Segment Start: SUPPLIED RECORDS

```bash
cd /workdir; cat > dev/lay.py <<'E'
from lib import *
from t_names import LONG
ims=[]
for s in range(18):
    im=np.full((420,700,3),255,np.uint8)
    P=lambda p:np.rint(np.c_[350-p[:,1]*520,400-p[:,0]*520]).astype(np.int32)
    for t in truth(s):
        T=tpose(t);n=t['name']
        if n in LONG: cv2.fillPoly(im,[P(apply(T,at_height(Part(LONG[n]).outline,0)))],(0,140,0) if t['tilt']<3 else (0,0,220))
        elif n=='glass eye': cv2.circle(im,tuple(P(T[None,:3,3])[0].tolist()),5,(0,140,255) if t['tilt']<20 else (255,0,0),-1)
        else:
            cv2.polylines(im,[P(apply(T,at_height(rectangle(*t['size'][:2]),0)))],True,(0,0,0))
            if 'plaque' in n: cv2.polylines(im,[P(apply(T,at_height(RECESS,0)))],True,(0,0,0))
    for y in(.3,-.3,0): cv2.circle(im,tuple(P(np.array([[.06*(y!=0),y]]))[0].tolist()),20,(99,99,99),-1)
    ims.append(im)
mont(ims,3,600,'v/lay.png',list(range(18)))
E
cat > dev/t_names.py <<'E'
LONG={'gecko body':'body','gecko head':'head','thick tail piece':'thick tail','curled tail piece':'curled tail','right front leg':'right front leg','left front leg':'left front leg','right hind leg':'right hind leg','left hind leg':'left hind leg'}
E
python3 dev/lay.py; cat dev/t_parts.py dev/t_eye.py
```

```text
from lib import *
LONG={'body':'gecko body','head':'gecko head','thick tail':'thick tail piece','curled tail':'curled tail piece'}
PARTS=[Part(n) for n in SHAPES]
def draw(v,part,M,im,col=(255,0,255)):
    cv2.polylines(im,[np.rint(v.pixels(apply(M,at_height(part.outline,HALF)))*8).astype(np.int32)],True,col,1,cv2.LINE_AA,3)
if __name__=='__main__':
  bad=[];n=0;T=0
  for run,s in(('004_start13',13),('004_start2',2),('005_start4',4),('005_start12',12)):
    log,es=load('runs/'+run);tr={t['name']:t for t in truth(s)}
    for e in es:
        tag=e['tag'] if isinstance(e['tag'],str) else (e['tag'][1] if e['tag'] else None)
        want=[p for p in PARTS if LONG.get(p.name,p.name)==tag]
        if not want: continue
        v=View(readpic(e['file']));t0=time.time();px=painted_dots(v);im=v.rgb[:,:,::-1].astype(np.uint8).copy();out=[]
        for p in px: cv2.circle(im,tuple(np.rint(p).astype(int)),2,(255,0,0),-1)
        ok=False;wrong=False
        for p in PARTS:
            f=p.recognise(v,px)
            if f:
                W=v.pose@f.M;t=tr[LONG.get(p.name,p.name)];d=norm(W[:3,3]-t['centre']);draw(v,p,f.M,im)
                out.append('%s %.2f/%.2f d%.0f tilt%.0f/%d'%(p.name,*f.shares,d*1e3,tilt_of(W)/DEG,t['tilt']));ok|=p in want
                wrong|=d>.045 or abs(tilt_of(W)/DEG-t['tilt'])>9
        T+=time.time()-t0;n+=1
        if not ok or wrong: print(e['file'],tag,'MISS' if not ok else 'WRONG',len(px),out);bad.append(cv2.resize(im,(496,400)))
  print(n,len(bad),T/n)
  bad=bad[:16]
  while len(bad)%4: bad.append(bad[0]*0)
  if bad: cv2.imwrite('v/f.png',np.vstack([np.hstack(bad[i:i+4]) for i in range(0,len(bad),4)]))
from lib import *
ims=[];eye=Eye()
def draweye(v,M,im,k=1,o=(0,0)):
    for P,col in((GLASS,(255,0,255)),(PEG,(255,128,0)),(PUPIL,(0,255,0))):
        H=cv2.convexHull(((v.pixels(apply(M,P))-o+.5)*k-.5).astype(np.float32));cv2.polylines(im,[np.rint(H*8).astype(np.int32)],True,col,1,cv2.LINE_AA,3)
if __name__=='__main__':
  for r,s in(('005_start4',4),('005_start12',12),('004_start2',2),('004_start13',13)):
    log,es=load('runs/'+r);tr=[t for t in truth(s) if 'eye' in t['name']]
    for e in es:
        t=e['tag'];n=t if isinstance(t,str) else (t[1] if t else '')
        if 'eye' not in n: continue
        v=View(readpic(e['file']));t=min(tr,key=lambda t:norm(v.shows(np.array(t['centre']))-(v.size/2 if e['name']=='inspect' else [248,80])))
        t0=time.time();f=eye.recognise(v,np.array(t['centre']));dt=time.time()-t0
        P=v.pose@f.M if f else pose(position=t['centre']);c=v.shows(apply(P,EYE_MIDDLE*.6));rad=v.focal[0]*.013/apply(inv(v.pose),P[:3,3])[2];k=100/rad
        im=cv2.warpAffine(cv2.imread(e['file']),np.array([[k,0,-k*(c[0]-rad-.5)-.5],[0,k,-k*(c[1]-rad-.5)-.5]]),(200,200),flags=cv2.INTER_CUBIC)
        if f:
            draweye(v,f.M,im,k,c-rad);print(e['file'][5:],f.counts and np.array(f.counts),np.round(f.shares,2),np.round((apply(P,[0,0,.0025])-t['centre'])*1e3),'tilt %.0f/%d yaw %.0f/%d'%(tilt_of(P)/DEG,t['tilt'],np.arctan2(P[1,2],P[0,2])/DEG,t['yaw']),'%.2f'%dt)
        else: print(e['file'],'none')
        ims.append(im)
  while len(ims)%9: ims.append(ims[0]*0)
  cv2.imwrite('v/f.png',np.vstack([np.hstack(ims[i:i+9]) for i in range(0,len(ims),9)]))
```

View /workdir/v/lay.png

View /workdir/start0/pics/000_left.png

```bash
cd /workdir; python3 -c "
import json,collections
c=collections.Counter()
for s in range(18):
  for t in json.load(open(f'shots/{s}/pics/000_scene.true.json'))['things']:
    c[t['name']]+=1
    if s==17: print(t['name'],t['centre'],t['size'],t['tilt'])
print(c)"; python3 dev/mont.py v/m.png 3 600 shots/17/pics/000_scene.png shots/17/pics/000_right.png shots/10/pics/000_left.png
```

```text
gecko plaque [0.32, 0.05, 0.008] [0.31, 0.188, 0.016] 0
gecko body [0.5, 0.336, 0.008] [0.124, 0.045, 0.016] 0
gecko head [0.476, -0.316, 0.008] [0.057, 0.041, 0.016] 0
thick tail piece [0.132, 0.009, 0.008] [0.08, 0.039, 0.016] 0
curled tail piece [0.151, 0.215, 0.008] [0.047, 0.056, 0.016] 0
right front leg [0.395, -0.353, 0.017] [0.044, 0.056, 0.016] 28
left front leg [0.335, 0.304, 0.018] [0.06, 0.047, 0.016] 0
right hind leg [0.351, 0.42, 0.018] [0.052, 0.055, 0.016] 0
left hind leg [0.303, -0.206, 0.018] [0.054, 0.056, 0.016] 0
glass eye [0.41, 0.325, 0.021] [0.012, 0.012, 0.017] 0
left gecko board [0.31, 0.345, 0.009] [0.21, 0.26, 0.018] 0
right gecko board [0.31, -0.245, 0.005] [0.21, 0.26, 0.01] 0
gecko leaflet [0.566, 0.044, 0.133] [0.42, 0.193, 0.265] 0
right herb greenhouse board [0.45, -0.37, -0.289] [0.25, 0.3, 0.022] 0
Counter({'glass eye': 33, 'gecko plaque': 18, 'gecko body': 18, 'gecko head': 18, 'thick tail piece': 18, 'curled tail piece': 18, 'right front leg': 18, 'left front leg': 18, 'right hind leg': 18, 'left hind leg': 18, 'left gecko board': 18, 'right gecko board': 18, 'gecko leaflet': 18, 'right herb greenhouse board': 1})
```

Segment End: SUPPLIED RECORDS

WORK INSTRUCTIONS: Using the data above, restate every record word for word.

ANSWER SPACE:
```bash
cd /workdir; cat > dev/lay.py <<'E'
from lib import *
from t_names import LONG
ims=[]
for s in range(18):
    im=np.full((420,700,3),255,np.uint8)
    P=lambda p:np.rint(np.c_[350-p[:,1]*520,400-p[:,0]*520]).astype(np.int32)
    for t in truth(s):
        T=tpose(t);n=t['name']
        if n in LONG: cv2.fillPoly(im,[P(apply(T,at_height(Part(LONG[n]).outline,0)))],(0,140,0) if t['tilt']<3 else (0,0,220))
        elif n=='glass eye': cv2.circle(im,tuple(P(T[None,:3,3])[0].tolist()),5,(0,140,255) if t['tilt']<20 else (255,0,0),-1)
        else:
            cv2.polylines(im,[P(apply(T,at_height(rectangle(*t['size'][:2]),0)))],True,(0,0,0))
            if 'plaque' in n: cv2.polylines(im,[P(apply(T,at_height(RECESS,0)))],True,(0,0,0))
    for y in(.3,-.3,0): cv2.circle(im,tuple(P(np.array([[.06*(y!=0),y]]))[0].tolist()),20,(99,99,99),-1)
    ims.append(im)
mont(ims,3,600,'v/lay.png',list(range(18)))
E
cat > dev/t_names.py <<'E'
LONG={'gecko body':'body','gecko head':'head','thick tail piece':'thick tail','curled tail piece':'curled tail','right front leg':'right front leg','left front leg':'left front leg','right hind leg':'right hind leg','left hind leg':'left hind leg'}
E
python3 dev/lay.py; cat dev/t_parts.py dev/t_eye.py
```

```text
from lib import *
LONG={'body':'gecko body','head':'gecko head','thick tail':'thick tail piece','curled tail':'curled tail piece'}
PARTS=[Part(n) for n in SHAPES]
def draw(v,part,M,im,col=(255,0,255)):
    cv2.polylines(im,[np.rint(v.pixels(apply(M,at_height(part.outline,HALF)))*8).astype(np.int32)],True,col,1,cv2.LINE_AA,3)
if __name__=='__main__':
  bad=[];n=0;T=0
  for run,s in(('004_start13',13),('004_start2',2),('005_start4',4),('005_start12',12)):
    log,es=load('runs/'+run);tr={t['name']:t for t in truth(s)}
    for e in es:
        tag=e['tag'] if isinstance(e['tag'],str) else (e['tag'][1] if e['tag'] else None)
        want=[p for p in PARTS if LONG.get(p.name,p.name)==tag]
        if not want: continue
        v=View(readpic(e['file']));t0=time.time();px=painted_dots(v);im=v.rgb[:,:,::-1].astype(np.uint8).copy();out=[]
        for p in px: cv2.circle(im,tuple(np.rint(p).astype(int)),2,(255,0,0),-1)
        ok=False;wrong=False
        for p in PARTS:
            f=p.recognise(v,px)
            if f:
                W=v.pose@f.M;t=tr[LONG.get(p.name,p.name)];d=norm(W[:3,3]-t['centre']);draw(v,p,f.M,im)
                out.append('%s %.2f/%.2f d%.0f tilt%.0f/%d'%(p.name,*f.shares,d*1e3,tilt_of(W)/DEG,t['tilt']));ok|=p in want
                wrong|=d>.045 or abs(tilt_of(W)/DEG-t['tilt'])>9
        T+=time.time()-t0;n+=1
        if not ok or wrong: print(e['file'],tag,'MISS' if not ok else 'WRONG',len(px),out);bad.append(cv2.resize(im,(496,400)))
  print(n,len(bad),T/n)
  bad=bad[:16]
  while len(bad)%4: bad.append(bad[0]*0)
  if bad: cv2.imwrite('v/f.png',np.vstack([np.hstack(bad[i:i+4]) for i in range(0,len(bad),4)]))
from lib import *
ims=[];eye=Eye()
def draweye(v,M,im,k=1,o=(0,0)):
    for P,col in((GLASS,(255,0,255)),(PEG,(255,128,0)),(PUPIL,(0,255,0))):
        H=cv2.convexHull(((v.pixels(apply(M,P))-o+.5)*k-.5).astype(np.float32));cv2.polylines(im,[np.rint(H*8).astype(np.int32)],True,col,1,cv2.LINE_AA,3)
if __name__=='__main__':
  for r,s in(('005_start4',4),('005_start12',12),('004_start2',2),('004_start13',13)):
    log,es=load('runs/'+r);tr=[t for t in truth(s) if 'eye' in t['name']]
    for e in es:
        t=e['tag'];n=t if isinstance(t,str) else (t[1] if t else '')
        if 'eye' not in n: continue
        v=View(readpic(e['file']));t=min(tr,key=lambda t:norm(v.shows(np.array(t['centre']))-(v.size/2 if e['name']=='inspect' else [248,80])))
        t0=time.time();f=eye.recognise(v,np.array(t['centre']));dt=time.time()-t0
        P=v.pose@f.M if f else pose(position=t['centre']);c=v.shows(apply(P,EYE_MIDDLE*.6));rad=v.focal[0]*.013/apply(inv(v.pose),P[:3,3])[2];k=100/rad
        im=cv2.warpAffine(cv2.imread(e['file']),np.array([[k,0,-k*(c[0]-rad-.5)-.5],[0,k,-k*(c[1]-rad-.5)-.5]]),(200,200),flags=cv2.INTER_CUBIC)
        if f:
            draweye(v,f.M,im,k,c-rad);print(e['file'][5:],f.counts and np.array(f.counts),np.round(f.shares,2),np.round((apply(P,[0,0,.0025])-t['centre'])*1e3),'tilt %.0f/%d yaw %.0f/%d'%(tilt_of(P)/DEG,t['tilt'],np.arctan2(P[1,2],P[0,2])/DEG,t['yaw']),'%.2f'%dt)
        else: print(e['file'],'none')
        ims.append(im)
  while len(ims)%9: ims.append(ims[0]*0)
  cv2.imwrite('v/f.png',np.vstack([np.hstack(ims[i:i+9]) for i in range(0,len(ims),9)]))
```

View /workdir/v/lay.png

View /workdir/start0/pics/000_left.png

```bash
cd /workdir; python3 -c "
import json,collections
c=collections.Counter()
for s in range(18):
  for t in json.load(open(f'shots/{s}/pics/000_scene.true.json'))['things']:
    c[t['name']]+=1
    if s==17: print(t['name'],t['centre'],t['size'],t['tilt'])
print(c)"; python3 dev/mont.py v/m.png 3 600 shots/17/pics/000_scene.png shots/17/pics/000_right.png shots/10/pics/000_left.png
```

```text
gecko plaque [0.32, 0.05, 0.008] [0.31, 0.188, 0.016] 0
gecko body [0.5, 0.336, 0.008] [0.124, 0.045, 0.016] 0
gecko head [0.476, -0.316, 0.008] [0.057, 0.041, 0.016] 0
thick tail piece [0.132, 0.009, 0.008] [0.08, 0.039, 0.016] 0
curled tail piece [0.151, 0.215, 0.008] [0.047, 0.056, 0.016] 0
right front leg [0.395, -0.353, 0.017] [0.044, 0.056, 0.016] 28
left front leg [0.335, 0.304, 0.018] [0.06, 0.047, 0.016] 0
right hind leg [0.351, 0.42, 0.018] [0.052, 0.055, 0.016] 0
left hind leg [0.303, -0.206, 0.018] [0.054, 0.056, 0.016] 0
glass eye [0.41, 0.325, 0.021] [0.012, 0.012, 0.017] 0
left gecko board [0.31, 0.345, 0.009] [0.21, 0.26, 0.018] 0
right gecko board [0.31, -0.245, 0.005] [0.21, 0.26, 0.01] 0
gecko leaflet [0.566, 0.044, 0.133] [0.42, 0.193, 0.265] 0
right herb greenhouse board [0.45, -0.37, -0.289] [0.25, 0.3, 0.022] 0
Counter({'glass eye': 33, 'gecko plaque': 18, 'gecko body': 18, 'gecko head': 18, 'thick tail piece': 18, 'curled tail piece': 18, 'right front leg': 18, 'left front leg': 18, 'right hind leg': 18, 'left hind leg': 18, 'left gecko board': 18, 'right gecko board': 18, 'gecko leaflet': 18, 'right herb greenhouse board': 1})
```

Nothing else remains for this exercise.